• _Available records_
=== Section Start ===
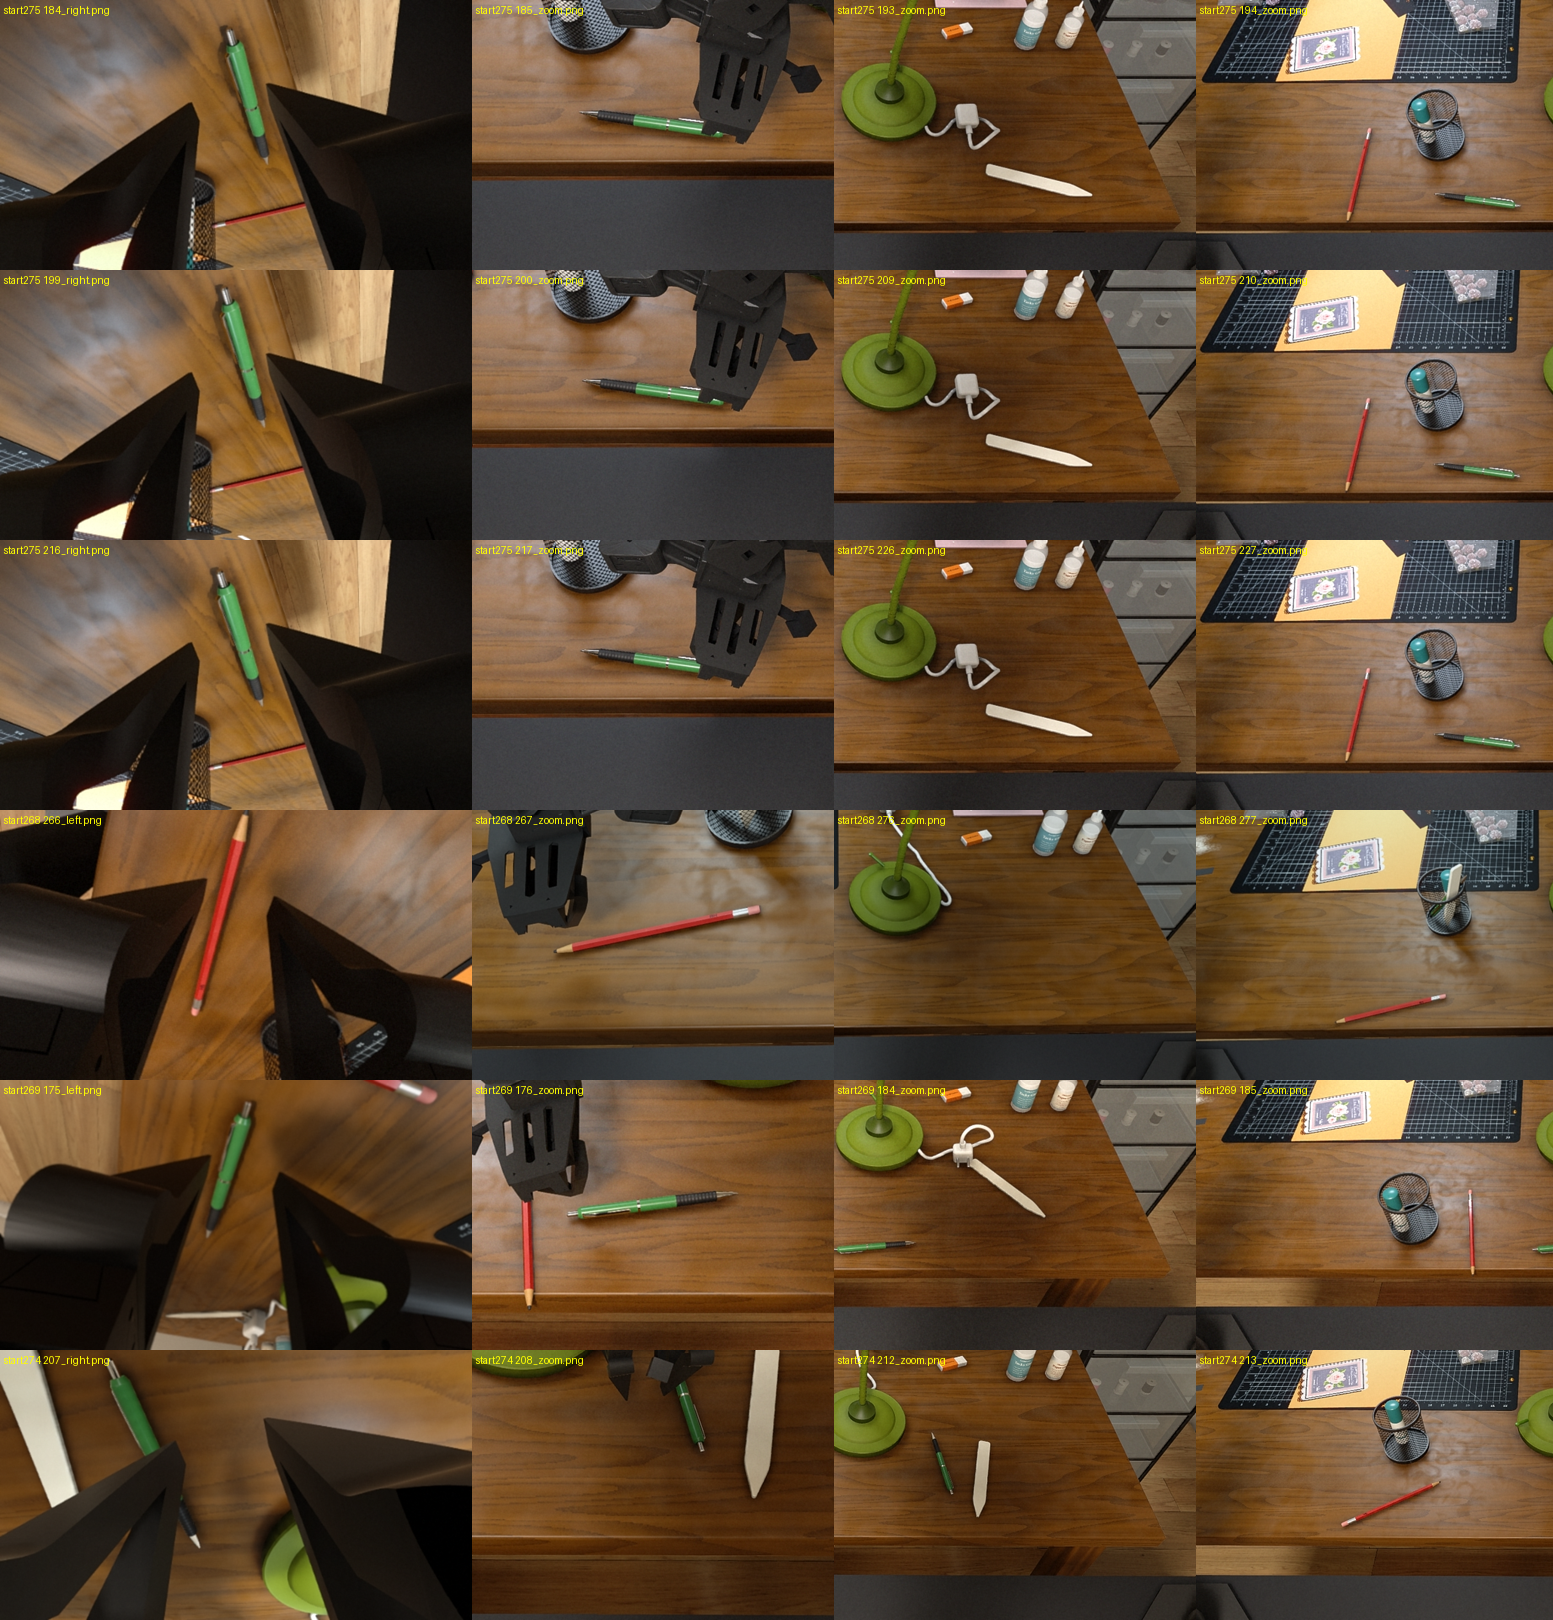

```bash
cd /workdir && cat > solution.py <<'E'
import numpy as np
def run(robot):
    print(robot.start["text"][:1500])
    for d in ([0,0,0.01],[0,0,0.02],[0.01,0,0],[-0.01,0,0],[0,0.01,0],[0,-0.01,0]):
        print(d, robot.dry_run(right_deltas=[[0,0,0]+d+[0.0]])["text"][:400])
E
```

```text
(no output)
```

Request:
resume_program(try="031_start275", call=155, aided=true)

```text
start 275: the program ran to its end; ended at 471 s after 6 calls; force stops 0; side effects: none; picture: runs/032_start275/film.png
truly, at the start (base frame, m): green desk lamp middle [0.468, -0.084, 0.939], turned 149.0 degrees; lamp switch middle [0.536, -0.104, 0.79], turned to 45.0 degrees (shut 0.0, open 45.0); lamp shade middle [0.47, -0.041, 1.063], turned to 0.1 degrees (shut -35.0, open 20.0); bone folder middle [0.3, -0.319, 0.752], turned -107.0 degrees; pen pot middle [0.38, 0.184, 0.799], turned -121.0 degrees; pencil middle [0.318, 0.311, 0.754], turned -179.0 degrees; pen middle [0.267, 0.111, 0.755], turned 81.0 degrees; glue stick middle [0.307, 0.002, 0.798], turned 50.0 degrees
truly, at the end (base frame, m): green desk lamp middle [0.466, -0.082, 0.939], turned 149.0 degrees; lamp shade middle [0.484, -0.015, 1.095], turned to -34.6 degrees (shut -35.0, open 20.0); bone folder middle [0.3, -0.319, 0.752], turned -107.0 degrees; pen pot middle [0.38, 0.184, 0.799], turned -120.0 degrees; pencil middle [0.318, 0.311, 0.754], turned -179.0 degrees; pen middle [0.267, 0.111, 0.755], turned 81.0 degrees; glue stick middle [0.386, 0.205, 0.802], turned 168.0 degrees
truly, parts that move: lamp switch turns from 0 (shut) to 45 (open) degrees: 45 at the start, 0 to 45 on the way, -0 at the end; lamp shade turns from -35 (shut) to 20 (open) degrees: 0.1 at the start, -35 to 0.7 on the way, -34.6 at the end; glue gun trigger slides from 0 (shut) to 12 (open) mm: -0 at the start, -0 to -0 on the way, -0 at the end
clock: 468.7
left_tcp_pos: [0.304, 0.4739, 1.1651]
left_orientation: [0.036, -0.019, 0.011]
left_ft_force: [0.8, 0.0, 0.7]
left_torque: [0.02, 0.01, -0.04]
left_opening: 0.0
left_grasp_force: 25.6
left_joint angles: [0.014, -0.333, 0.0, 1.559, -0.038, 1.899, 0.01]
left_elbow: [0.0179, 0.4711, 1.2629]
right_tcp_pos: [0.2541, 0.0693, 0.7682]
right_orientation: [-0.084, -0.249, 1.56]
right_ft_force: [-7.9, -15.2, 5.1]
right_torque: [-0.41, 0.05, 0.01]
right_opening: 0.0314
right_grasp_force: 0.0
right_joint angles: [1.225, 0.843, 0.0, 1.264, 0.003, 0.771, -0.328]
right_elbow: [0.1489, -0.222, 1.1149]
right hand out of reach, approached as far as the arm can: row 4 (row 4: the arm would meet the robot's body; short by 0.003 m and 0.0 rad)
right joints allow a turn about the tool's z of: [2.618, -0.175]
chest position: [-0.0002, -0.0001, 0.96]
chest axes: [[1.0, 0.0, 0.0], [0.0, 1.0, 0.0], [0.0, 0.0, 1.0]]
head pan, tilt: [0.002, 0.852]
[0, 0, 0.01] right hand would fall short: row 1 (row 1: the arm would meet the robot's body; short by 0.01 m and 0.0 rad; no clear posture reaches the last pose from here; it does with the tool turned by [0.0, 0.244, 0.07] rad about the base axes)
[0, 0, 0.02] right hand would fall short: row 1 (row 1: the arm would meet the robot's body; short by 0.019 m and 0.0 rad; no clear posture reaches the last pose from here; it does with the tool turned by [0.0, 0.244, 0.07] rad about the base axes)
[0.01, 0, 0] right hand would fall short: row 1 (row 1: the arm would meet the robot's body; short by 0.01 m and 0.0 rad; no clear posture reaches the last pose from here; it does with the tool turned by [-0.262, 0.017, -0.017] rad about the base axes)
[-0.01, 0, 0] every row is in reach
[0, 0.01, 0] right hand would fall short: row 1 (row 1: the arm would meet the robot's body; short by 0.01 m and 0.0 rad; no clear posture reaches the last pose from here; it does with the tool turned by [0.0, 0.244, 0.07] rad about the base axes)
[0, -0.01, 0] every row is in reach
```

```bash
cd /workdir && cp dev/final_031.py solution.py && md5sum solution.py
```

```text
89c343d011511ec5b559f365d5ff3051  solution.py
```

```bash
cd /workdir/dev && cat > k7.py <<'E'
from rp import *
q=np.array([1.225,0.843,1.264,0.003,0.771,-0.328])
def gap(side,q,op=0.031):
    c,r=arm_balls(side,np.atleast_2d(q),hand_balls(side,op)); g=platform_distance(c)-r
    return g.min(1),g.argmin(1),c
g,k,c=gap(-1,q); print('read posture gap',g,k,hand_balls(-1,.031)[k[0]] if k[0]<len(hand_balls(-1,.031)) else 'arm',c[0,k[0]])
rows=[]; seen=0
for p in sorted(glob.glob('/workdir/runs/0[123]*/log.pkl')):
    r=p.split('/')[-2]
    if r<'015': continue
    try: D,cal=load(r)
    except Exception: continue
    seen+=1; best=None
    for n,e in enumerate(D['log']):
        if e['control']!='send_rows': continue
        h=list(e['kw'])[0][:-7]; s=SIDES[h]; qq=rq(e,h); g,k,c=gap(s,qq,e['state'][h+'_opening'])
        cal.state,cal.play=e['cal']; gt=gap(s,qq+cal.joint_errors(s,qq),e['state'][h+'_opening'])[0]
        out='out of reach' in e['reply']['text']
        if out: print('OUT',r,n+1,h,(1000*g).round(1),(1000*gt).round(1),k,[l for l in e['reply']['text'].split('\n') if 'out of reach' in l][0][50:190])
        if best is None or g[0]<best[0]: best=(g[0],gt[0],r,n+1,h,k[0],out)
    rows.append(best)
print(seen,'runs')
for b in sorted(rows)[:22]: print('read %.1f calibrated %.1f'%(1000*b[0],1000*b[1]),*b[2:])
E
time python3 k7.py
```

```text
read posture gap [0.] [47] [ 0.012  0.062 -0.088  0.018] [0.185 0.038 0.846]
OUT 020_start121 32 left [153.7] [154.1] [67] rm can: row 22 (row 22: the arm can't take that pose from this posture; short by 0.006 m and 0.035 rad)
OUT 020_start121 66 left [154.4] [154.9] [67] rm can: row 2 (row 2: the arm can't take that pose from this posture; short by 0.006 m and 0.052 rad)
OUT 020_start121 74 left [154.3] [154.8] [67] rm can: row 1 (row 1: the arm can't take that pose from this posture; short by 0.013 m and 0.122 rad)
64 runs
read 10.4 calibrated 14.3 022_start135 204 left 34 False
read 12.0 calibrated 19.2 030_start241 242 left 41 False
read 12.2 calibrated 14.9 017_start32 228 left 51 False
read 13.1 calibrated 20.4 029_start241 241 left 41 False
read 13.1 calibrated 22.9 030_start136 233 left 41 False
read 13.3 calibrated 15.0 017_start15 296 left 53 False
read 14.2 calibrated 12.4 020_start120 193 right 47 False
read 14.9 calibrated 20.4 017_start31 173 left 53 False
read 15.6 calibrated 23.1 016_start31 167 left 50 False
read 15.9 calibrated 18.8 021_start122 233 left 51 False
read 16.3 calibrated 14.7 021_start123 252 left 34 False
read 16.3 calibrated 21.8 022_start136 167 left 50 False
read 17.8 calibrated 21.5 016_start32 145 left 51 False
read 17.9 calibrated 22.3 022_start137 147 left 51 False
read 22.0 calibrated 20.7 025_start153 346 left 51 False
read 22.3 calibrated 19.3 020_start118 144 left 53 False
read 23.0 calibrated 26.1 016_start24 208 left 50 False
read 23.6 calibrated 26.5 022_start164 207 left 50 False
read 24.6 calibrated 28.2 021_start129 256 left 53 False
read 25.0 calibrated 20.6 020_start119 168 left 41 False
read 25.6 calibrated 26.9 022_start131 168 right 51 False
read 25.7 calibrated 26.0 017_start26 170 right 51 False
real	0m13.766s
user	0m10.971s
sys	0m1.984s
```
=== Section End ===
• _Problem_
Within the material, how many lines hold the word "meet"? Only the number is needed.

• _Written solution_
5